The exception to this is Bellepi drilled this spring which is very clearly “out blackgrassing” the blackgrass with its extraordinarily thick canopy, hopefully it will yield well and then our faith in it will have been well-placed – the Bellepi that was drilled last November is showing similarly high levels of crop canopy competition – we need all the help we can get when it comes to blackgrass control.

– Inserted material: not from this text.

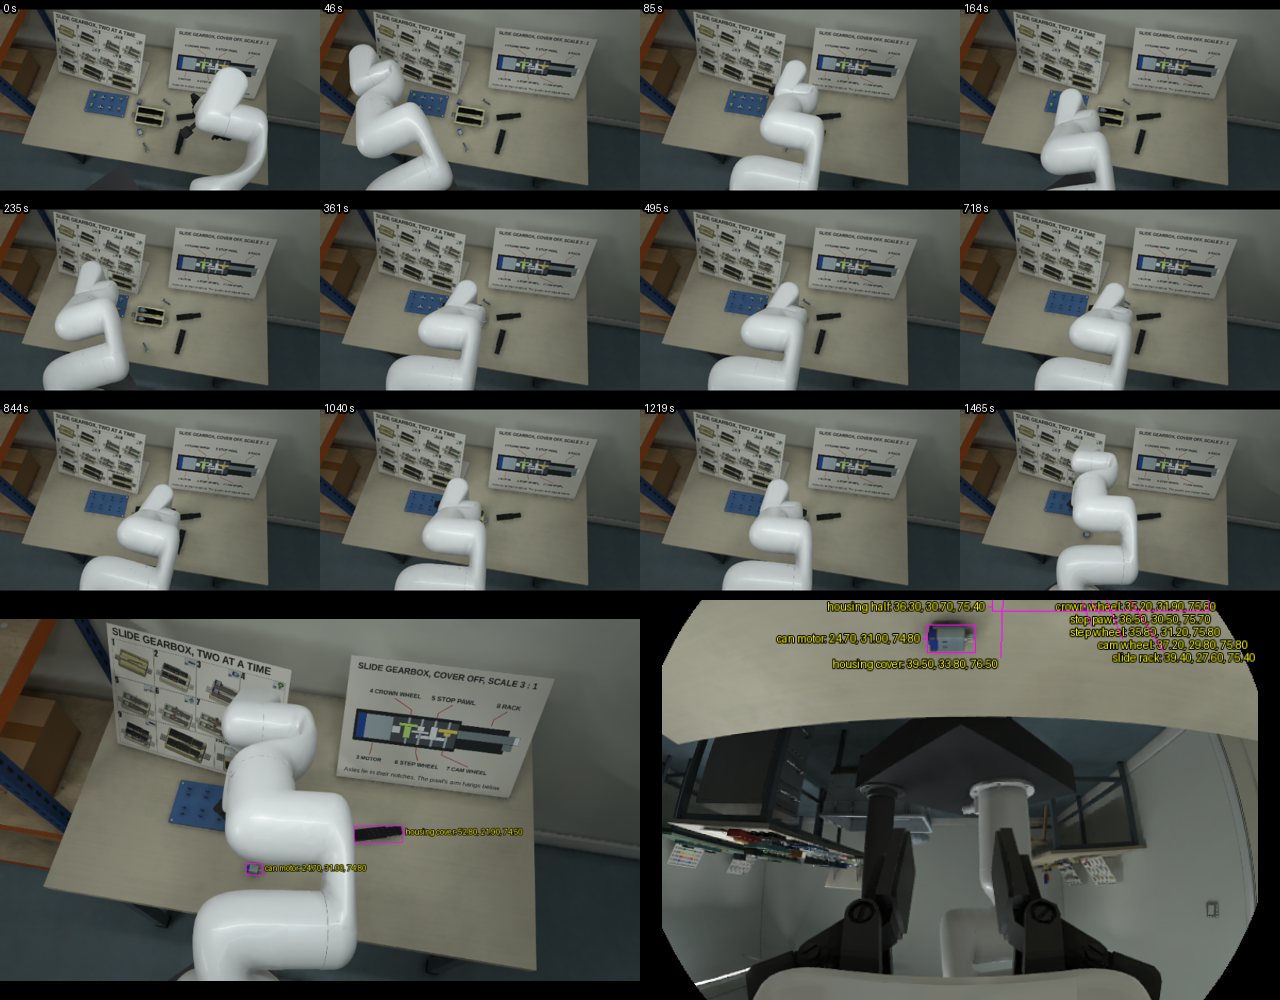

Leaf miner has begun to appear in sugar beet crops across Lincolnshire – more widespread in the South, but also relatively easy to find further north. The threshold for treatment is when the number of eggs plus larvae per plant, should be equal to or greater than the square of the number of leaves. Put simply, if you have 4 leaves you need 16 eggs and larvae to justify treatment. Leaf miner burrow between the leaf layers of leaves and the damage looks dramatic, but it’s far more significant in a young crop than it is in the 12 leaf crops that we’re looking at the moment – which incidentally would require 144 eggs and larvae per plant to warrant treatment! The options available are limited and at best unreliable, with lambda cyhalothrin needing to be applied at the instant the eggs hatch because it only kills the grubs as they leave the egg. Speak to your agronomist or sugar beet fieldsman, because it often looks a lot worse than it is.

Conditions are perfect for potato blight at the moment, so blight programmes are well and truly underway, with seven day intervals being maintained. Myzus persicae are beginning to appear in many canopies now and are being closely monitored.

Spring beans are in full flower, with around 20% of pods set now and in the more susceptible varieties, downy mildew is widespread – remarkable considering the humid and thundery weather conditions. The incidence of downy mildew has been patchy, but has been dealt with where necessary. Colonies of black bean aphids suddenly appeared in many fields at the beginning of last week along with bruchid beetle, so suitable insecticides are being included with fungicide applications where necessary, with very early morning applications being made because of the high numbers of bees in the canopies.

Hopefully that light at the end of the tunnel isn’t a freight train heading straight for me!